Q: What was your inspiration for this movement? How did it materialize?

A: My motivation to act came last summer when a former DHS student took his own life. He was a teammate of mine on the track team who I had known since middle school, first as competitors and later as a friends. His suicide shook me and his friends considerably. No one thought that anything was troubling him, and we could only question if things could have been different if we were there for him. It was then I wondered if he had people around him that he could talk to or could relate to. This thought began to materialize into Elephant in the Room, organized gatherings where students have a place where they could hear the voices of their peers publicly and anonymously. Elephant in the Room is an opportunity for students to share their personal stories, experiences and views freely in a safe environment. Through listening to each other, I hope students who feel isolated can relate to their peers.

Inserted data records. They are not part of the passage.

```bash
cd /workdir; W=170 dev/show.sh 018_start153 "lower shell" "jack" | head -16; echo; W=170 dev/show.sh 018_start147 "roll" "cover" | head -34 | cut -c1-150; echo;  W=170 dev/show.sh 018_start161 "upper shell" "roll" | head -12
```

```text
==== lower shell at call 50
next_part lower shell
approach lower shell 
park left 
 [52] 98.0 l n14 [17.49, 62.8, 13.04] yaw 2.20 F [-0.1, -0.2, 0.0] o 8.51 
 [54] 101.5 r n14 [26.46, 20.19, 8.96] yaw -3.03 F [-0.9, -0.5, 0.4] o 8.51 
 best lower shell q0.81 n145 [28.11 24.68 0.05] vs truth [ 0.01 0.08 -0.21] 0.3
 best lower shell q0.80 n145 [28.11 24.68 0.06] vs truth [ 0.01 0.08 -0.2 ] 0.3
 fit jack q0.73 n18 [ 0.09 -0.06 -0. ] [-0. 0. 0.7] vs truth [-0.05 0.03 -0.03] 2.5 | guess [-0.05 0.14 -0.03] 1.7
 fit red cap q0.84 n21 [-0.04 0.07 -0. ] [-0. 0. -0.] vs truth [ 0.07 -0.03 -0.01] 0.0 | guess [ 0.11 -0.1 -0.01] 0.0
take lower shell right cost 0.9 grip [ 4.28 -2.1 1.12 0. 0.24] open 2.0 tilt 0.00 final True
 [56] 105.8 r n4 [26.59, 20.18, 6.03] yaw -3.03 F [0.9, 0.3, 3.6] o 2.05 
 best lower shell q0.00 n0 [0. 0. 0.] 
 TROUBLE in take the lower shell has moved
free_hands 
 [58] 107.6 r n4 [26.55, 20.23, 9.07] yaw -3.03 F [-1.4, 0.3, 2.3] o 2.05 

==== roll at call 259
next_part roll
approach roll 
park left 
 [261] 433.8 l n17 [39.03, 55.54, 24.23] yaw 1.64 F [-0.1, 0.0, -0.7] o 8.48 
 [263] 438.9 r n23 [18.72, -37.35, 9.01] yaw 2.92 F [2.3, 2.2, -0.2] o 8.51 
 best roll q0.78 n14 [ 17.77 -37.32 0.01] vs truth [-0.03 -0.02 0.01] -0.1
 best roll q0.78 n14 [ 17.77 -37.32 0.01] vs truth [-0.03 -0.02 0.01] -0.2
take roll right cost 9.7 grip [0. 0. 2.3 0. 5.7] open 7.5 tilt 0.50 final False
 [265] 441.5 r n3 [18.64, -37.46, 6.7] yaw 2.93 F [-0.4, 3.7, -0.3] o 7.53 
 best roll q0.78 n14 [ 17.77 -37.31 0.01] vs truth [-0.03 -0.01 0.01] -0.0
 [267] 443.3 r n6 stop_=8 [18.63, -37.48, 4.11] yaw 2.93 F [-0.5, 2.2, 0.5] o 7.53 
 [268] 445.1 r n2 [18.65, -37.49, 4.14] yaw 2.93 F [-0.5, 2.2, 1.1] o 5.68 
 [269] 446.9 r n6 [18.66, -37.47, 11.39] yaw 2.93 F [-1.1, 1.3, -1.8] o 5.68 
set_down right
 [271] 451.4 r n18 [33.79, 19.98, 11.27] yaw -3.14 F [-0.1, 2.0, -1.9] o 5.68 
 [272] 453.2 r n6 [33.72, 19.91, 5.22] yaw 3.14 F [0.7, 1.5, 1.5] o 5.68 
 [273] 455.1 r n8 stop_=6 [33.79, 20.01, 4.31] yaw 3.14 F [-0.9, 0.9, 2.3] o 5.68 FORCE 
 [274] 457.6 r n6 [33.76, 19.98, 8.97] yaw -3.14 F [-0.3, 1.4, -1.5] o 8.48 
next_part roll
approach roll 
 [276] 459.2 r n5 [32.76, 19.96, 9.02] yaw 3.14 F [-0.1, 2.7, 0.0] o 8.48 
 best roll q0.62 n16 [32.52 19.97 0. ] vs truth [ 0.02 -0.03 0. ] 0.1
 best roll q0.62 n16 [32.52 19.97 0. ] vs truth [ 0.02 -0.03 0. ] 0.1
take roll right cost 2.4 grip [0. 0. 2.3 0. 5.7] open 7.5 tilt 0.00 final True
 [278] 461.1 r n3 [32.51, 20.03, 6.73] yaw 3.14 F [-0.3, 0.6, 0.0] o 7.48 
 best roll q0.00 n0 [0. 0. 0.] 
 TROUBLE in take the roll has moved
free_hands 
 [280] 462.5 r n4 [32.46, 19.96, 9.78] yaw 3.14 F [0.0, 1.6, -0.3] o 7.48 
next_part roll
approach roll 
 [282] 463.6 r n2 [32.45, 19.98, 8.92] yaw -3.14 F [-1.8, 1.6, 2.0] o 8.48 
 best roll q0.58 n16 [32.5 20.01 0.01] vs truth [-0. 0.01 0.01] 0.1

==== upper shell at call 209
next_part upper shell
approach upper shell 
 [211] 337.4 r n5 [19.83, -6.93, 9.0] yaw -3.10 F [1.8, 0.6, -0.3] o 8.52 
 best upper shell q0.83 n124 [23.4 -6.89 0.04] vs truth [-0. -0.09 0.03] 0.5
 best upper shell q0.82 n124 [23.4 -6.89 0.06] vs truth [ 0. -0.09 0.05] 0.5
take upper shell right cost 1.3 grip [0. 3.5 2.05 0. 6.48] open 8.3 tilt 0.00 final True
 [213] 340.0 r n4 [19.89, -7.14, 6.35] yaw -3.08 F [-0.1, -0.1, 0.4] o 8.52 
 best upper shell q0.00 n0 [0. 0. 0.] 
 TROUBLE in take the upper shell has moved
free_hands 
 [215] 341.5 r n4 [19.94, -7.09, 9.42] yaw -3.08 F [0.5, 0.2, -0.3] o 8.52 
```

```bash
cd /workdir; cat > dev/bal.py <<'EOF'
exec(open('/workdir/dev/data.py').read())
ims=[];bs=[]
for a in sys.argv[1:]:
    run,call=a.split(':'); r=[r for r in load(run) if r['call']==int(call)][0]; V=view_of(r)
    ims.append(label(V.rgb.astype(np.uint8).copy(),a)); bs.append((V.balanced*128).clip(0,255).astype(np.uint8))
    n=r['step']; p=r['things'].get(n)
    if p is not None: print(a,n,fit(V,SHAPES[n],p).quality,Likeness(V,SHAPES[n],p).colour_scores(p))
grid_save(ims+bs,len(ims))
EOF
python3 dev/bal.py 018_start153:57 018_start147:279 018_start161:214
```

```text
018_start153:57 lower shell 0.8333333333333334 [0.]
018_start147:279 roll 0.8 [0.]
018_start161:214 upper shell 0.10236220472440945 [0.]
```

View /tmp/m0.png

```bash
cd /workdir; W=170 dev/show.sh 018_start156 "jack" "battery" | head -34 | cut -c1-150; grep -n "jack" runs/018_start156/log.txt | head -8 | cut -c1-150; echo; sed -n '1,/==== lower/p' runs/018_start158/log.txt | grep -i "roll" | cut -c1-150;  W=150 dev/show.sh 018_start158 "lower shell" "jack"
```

The goal of the movement is simple, but, improving and supporting teenage mental and social health is a huge undertaking. To aid in the growth of the project, Kang and the Elephant in the Room team created stickers and joined a hashtag campaign #YouCanTalkToMe to raise awareness and reach out to those needing support.

Q: Why did you think that the best tool for your project was social media and the hashtag #YouCanTalkToMe?

A: One thing with DHS students, or maybe all high school students, is that we always have our hands on a phone. You won’t see anyone in high school without a phone and some form of social media. We are living in the age of social media; it’s just how we communicate. So for our project, this was the most effective way to get our message across. It was through social media we were able to get such a great turnout in our inaugural Elephant in the Room gathering. Two days of posting is all it took to get the word out. It truly is a powerful tool.

 

Q: Were you inspired by any other social media awareness campaigns or specific hashtags?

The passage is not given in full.